Çok tecrübeli bir aile işletmesi olan Set Balık'ta her gittiğinizde yeni birşey tadma imkanınız vardır. Çabuk, lezzetli, keyifli yersiniz, nakit ödersiniz. Kanımca yegane kötü yanı, ikinci kadeh rakıyı ısmarlayabilmek için, masadaki bir başka kişinin araba kullanmaya gönüllü olması gerekmesidir. Kireçburnu'na yakın oturmuyorsanız, keyfinizle içebilmek için, 28 liranın yanında, taksi ücretini de hesaba katmanızda fayda var.
Set Balık samimidir, rahattır, kalabalıktır. İyi yemek yemeye meraklı bir iki dostunuzu mutlaka yan masalarda görebilirsiniz. Bay Afiyet ve Bayan BalŞeker kesinlikle tavsiye ederler.

Bu arada, ben senelerdir bu resmin çekildiği yerde rakı içip balık yemek isterim. Neresidir, bilen var mı? Bir güneş batışında o rakı bardağını kaldırıp, "oh!" demek istiyorum. Katılmak isteyen?


Bayan Bal Şeker
03/02/2010

3 Ocak 2010 Pazar

Tribeca: "yıkılmadım, ayaktayım"


Andy Warhol gelecekte herkes 15 dakika için meşhur olacak demişti. Bu yaklaşım Istanbul'daki herşey için geçerli.

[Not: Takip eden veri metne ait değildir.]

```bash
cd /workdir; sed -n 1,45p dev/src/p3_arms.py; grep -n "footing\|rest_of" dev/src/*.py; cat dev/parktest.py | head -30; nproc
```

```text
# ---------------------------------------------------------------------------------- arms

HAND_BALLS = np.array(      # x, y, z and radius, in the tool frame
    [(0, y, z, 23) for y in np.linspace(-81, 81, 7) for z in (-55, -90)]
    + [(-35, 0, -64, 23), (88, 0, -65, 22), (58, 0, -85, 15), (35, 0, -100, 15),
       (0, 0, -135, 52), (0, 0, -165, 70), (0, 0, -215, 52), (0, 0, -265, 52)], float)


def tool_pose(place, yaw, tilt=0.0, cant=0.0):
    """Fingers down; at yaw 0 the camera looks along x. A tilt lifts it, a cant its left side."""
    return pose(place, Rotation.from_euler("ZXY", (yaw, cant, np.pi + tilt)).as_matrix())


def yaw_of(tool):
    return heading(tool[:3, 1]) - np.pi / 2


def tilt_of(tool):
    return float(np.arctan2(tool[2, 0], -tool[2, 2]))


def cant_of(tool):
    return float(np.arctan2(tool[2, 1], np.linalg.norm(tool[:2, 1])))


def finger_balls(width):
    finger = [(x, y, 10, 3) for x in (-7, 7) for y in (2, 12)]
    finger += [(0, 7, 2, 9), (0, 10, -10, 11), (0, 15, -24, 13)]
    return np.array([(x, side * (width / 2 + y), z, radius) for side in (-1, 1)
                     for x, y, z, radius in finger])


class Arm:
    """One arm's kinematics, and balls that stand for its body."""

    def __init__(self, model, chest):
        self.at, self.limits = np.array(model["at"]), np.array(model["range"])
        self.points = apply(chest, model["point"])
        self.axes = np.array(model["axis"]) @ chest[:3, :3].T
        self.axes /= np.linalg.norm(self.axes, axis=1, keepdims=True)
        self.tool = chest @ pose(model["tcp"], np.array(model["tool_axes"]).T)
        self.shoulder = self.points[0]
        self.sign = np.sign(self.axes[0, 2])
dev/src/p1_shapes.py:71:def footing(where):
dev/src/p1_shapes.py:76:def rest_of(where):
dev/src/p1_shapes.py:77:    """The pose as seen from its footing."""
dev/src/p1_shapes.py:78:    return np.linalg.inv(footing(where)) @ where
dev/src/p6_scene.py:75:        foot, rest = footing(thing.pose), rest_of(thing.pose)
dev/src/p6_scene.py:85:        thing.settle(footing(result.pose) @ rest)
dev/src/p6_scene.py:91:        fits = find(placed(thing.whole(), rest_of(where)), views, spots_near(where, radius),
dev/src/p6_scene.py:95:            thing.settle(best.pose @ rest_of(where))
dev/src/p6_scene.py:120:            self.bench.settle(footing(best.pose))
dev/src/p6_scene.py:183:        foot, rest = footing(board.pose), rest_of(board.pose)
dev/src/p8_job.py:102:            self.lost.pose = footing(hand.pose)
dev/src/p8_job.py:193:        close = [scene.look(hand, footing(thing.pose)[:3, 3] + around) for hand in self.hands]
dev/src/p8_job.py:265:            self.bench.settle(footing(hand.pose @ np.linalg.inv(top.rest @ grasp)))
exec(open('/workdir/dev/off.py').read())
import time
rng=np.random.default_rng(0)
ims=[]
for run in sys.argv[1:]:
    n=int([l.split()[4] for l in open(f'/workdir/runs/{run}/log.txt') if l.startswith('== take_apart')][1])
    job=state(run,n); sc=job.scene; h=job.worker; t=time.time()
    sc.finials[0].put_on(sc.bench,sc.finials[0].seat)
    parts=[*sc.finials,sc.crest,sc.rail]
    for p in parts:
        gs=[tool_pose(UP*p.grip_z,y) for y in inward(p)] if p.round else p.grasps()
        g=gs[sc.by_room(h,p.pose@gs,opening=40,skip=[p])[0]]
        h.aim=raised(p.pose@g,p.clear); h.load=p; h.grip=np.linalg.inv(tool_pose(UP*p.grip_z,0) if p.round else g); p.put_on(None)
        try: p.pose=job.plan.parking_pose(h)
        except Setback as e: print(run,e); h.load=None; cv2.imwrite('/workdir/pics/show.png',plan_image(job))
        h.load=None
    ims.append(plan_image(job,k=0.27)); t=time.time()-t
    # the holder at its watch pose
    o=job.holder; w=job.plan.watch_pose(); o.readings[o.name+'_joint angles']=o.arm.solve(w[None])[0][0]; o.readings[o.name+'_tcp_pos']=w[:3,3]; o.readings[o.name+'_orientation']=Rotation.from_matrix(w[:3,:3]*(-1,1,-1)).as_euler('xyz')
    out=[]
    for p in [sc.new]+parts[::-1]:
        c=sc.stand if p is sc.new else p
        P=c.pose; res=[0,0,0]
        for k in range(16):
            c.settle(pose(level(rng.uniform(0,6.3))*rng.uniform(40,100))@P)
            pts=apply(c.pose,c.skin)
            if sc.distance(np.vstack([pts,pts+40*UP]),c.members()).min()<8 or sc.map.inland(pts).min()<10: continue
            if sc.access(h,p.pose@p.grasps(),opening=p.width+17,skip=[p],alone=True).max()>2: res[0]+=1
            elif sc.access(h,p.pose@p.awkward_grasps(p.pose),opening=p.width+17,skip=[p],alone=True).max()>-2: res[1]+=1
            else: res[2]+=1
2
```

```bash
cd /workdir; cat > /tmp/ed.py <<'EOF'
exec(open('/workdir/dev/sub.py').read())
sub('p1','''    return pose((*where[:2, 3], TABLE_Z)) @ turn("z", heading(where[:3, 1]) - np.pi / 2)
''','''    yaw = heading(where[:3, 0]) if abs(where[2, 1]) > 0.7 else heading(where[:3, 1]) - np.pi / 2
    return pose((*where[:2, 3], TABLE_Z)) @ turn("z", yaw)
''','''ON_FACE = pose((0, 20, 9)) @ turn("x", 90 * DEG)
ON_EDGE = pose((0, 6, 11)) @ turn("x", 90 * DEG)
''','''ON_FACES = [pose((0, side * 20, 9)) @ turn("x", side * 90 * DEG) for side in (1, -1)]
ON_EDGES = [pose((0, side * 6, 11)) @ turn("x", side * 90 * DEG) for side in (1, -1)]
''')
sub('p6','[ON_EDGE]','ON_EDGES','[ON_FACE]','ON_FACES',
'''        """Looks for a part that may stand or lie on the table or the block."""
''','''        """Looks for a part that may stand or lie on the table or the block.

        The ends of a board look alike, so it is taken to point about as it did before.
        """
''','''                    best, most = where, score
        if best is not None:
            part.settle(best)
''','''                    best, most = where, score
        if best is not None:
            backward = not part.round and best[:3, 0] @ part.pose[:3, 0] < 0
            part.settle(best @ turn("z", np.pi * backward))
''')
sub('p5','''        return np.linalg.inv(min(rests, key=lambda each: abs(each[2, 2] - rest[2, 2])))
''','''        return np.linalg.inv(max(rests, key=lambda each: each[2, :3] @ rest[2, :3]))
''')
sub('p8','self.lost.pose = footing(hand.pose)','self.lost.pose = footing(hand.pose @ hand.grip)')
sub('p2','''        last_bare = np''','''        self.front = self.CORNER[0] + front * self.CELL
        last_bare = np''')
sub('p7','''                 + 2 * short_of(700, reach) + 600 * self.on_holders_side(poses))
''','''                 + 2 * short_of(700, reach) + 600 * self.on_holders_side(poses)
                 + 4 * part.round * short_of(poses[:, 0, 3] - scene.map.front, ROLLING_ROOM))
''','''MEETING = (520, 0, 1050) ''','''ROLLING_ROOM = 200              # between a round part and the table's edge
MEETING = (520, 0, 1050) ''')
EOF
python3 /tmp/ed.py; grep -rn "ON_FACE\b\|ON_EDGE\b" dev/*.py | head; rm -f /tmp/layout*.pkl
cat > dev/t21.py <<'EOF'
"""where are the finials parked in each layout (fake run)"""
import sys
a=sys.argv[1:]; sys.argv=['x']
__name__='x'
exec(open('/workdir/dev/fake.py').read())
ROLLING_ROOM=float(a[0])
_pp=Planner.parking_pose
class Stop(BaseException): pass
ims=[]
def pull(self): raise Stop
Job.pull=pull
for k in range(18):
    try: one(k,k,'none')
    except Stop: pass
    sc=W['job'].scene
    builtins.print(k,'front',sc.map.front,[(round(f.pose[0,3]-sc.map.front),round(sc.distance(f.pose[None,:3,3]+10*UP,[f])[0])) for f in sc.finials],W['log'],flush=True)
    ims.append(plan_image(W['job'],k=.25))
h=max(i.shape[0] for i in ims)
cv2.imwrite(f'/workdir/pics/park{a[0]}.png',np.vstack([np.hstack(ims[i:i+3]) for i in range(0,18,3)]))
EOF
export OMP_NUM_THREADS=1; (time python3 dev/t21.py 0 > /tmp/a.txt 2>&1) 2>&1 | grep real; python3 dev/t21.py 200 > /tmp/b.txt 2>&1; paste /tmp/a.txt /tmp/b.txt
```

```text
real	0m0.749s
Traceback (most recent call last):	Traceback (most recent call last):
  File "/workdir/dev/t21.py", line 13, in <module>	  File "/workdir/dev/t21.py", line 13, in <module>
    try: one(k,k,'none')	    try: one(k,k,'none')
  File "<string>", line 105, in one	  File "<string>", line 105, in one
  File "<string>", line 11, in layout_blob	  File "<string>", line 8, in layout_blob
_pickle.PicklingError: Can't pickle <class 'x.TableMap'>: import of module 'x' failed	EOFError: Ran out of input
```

Cihangir ikinci baharını yaşıyordu daha düne kadar. Ne zaman herkes ev bulup Galata'ya taşındı?

Asmalımescit'te bir başına, dimdik duran Refik vardı. Nereden geldi bunca lokanta, bar, gece klübü de, komşu oldular Refik'e? Asmalımescit'in 15 dakikasının dolmasına ne kadar var acaba?

Nişantaşı'nda koşa koşa Cafe Keyif'e gidilirdi? Yoksa yeterince gidilmedi mi de bir baktık Cafe Den oluverdi? Üç aşağı beş yukarı benzer bir menüyle, sadece adını değiştirip, biraz makyaj tazeleyip karşımıza çıkıverdi.

Aslında biraz gerçekçi olursak, insanlar birbirlerinden vazgeçiyorlar, lokantalardan mı vazgeçilmeyecek? Bu böyle.

Sıkılmaya tahammül edemeyen, ortam azıcık sakinledi mi yenisini isteyen bu çocuk toplumda, ilk açıldığından beri 12 sene geçmesine rağmen ayakta kalmayı başarmış nadir mekanlardan biri olan Tribeca'yı işte bu nedenle tebrik etmek gerekir diye düşünüyorum.


Nasıl 12 yaşında bir kedi, yaklaşık olarak 64 yaşında bir insanın hayatına tekabül ediyorsa, Istanbul'da 12 sene ayakta kalabilmiş bir mekan da, 40 yaşına yeni girmiş bir yetişkin sayılabilir bence.

Tribeca arada el değiştirdi, ama çizgisini değiştirmedi. Akatlar ve Yeniköy'deki Tribeca'ların bahçeleri, ayak basar basmaz Istanbul'un keşmekeşinden uzaklaştığınız huzurlu mekanlar. Nişantaşı'ndaki Tribeca'da bazı işletmesel sorunlar var sanırım. Oraya hiç deyinmeyeceğim. Ama burada altını çizmek istediğim husus bir işletme olarak kimliklerini ayakta tutmayı başarmış olmaları.



İstanbul'da bagel denince akla hala sadece Tribeca geliyor. Hele krem peynirli, somonlu bagel bu kadar lezzettli başka nerede yenir?

Bu kadar sürede ilgimiz başka yerlere dağılmadı mı? Elbette dağıldı. Pek çok kaçamak yaptık, ama Tribeca'yı bırakamadık, çünkü o bizim geçici ilgisizliklerimize direndi.